2006-11-24 Thread Antje
Still, there is one problem. The SD-Values don't fit to the bar they 
belong to. I made the following experiment:

 > data1 <- c(2,4,6,2,5)
 > data2 <- data1
 > sd1 <- c(0.5,1,1.5,1,2)
 > sd2 <- sd1
 > tab <- do.call(rbind, list(data1, data2))
 > etype <- c(sd1,sd2)
 > b <- barplot(tab, beside=T)
 > arrows(unlist(b), unlist(tab) - etype, unlist(b),  unlist(tab) + 
etype, code=3)

I expect the bars with the same height and the same stddev.

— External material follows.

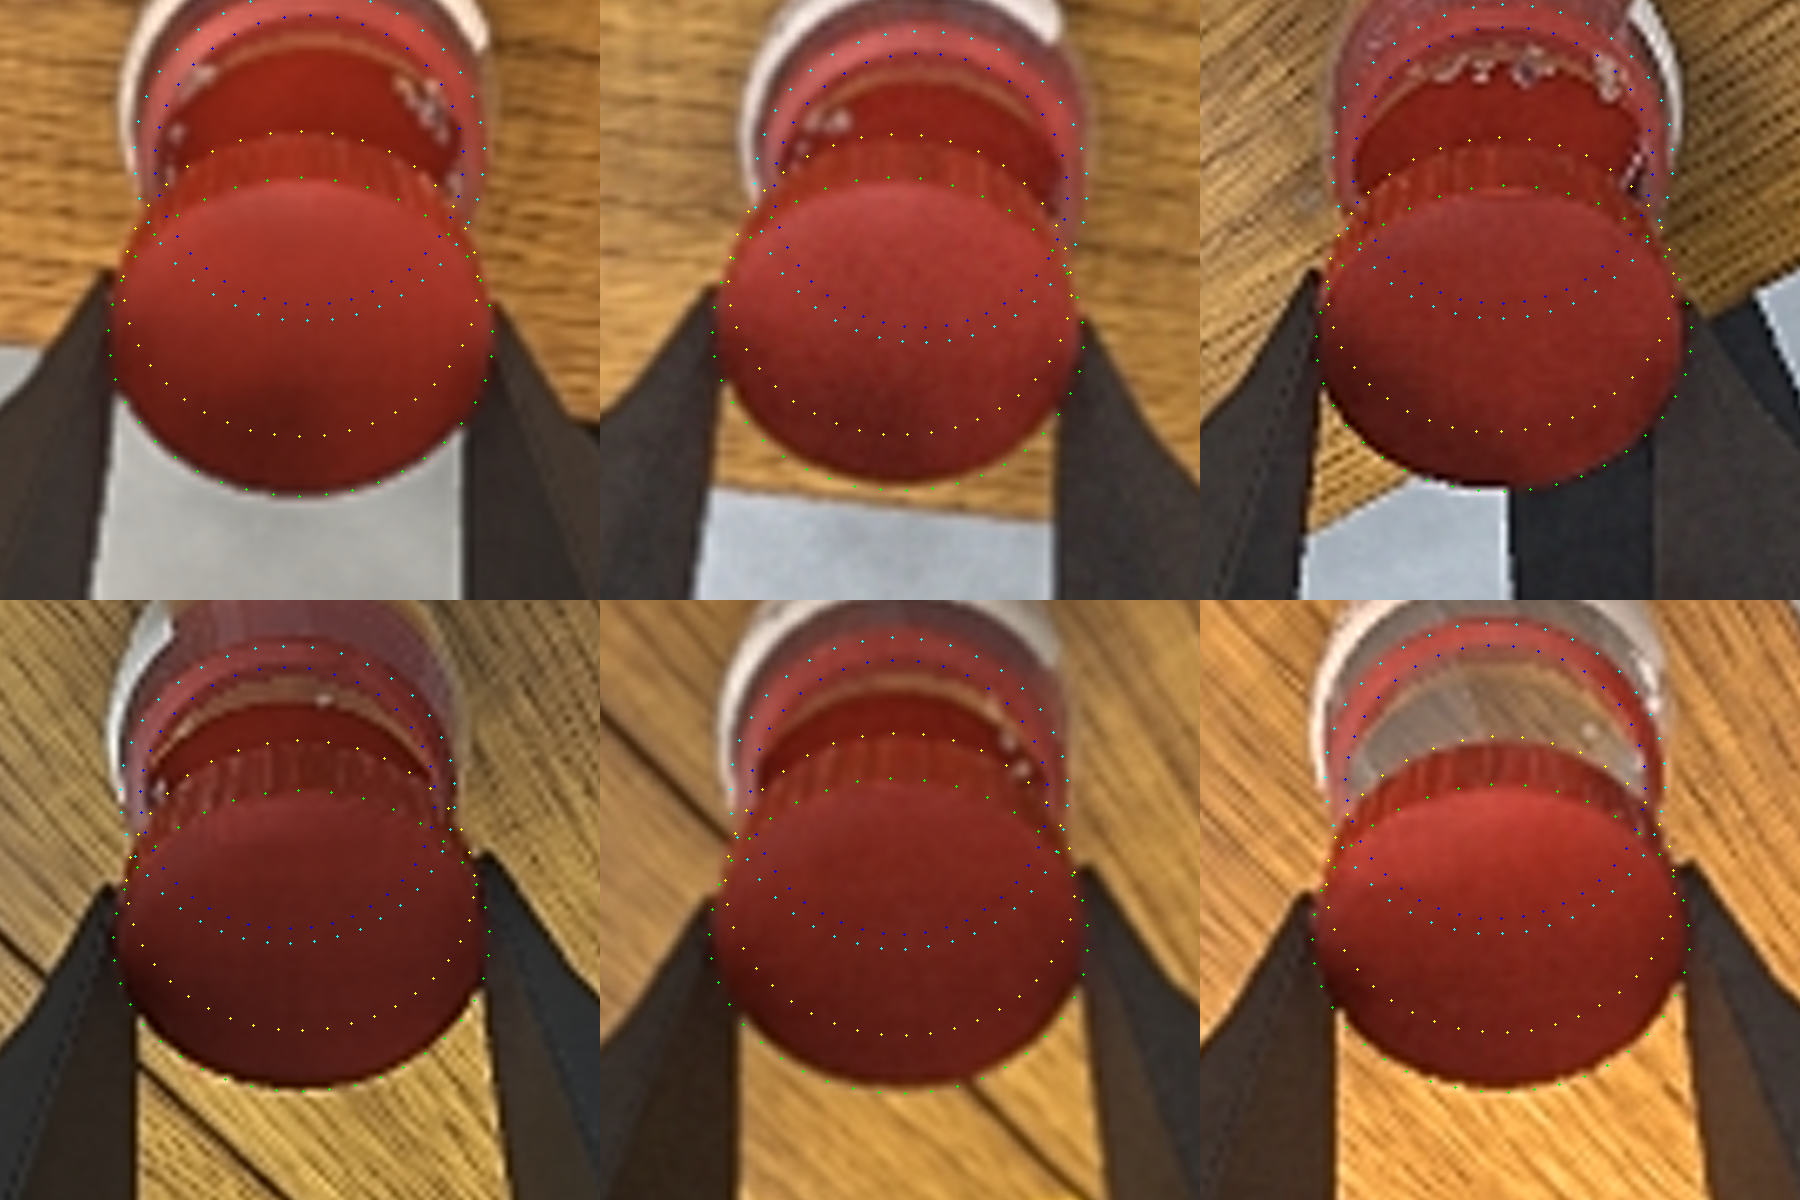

The height 
is okay, but the stddev is messed up...

if I do it like this:

etype <- matrix(c(sd1,sd2), nrow=2, byrow=TRUE)

it works (but maybe there is an easier way...)

Antje




Jacques VESLOT schrieb:
> thought sd1, sd2... were scalars but if not just do:
> etype <- c(sd1, sd2, sd3, sd4)
> ---
> Jacques VESLOT
> 
> CNRS UMR 8090
> I.B.L (2ème étage)
> 1 rue du Professeur Calmette
> B.P. 245
> 59019 Lille Cedex
> 
> Tel : 33 (0)3.20.87.10.44
> Fax : 33 (0)3.20.87.10.31
> 
> http://www-good.ibl.fr
> ---
> 
> 
> Antje a écrit :
>> Thank you very much for your help.
>> I just don't understand the following line (which also gives me a 
>> dimension error later in the arrows command)
>>
>> etype <- rep(c(sd1, sd2, sd3, sd4), length(data1))
>>
>> Antje
>>
>> (I don't see my emails to the mailinglist anymore... just the answers 
>> from other people... I don't understand???)
>>
>>
>> Jacques VESLOT schrieb:
>>
>>> tab <- do.call(rbind, list(data1, data2, data3, data4))
>>> etype <- rep(c(sd1, sd2, sd3, sd4), length(data1))
>>> b <- barplot(tab, beside=T)
>>> arrows(unlist(b), unlist(tab) - etype, unlist(b),  unlist(tab) + 
>>> etype, code=3)
>>> ---
>>> Jacques VESLOT
>>>
>>> CNRS UMR 8090
>>> I.B.L (2ème étage)
>>> 1 rue du Professeur Calmette
>>> B.P. 245
>>> 59019 Lille Cedex
>>>
>>> Tel : 33 (0)3.20.87.10.44
>>> Fax : 33 (0)3.20.87.10.31
>>>
>>> http://www-good.ibl.fr
>>> ---
>>>
>>> Antje a écrit :
>>>
 hello,

 I would like to create the following barplot:

 I have 4 different data sets (same length + stddev for each data point)

 data1
 sd1
 data2
 sd2
 data3
 sd3
 data4
 sd4

 now, I'd like to plot in the following way:

 data1[1],data2[1],data3[1],data4[1] with it's sd-values side-by-side 
 at one x-axis label (named "position 1") and each bar in different 
 colors.

 data1[2],data2[2],data3[2],data4[2] at the next x-axis label (named 
 "position 2") with the same color scheme

 and so on over the whole length.

 I managed to plot one set in the following way:

 par(mai=c(1.5,1,1,0.6))
 plotInfo <- barplot(data1, las=2, ylim = c(0,plotMax+1), ylab = 
 "Percentage")
 arrows(plotInfo,data1,plotInfo,  data1 + sd1, length=0.1, angle=90)
 arrows(plotInfo,data1,plotInfo,  data1 - sd1, length=0.1, angle=90)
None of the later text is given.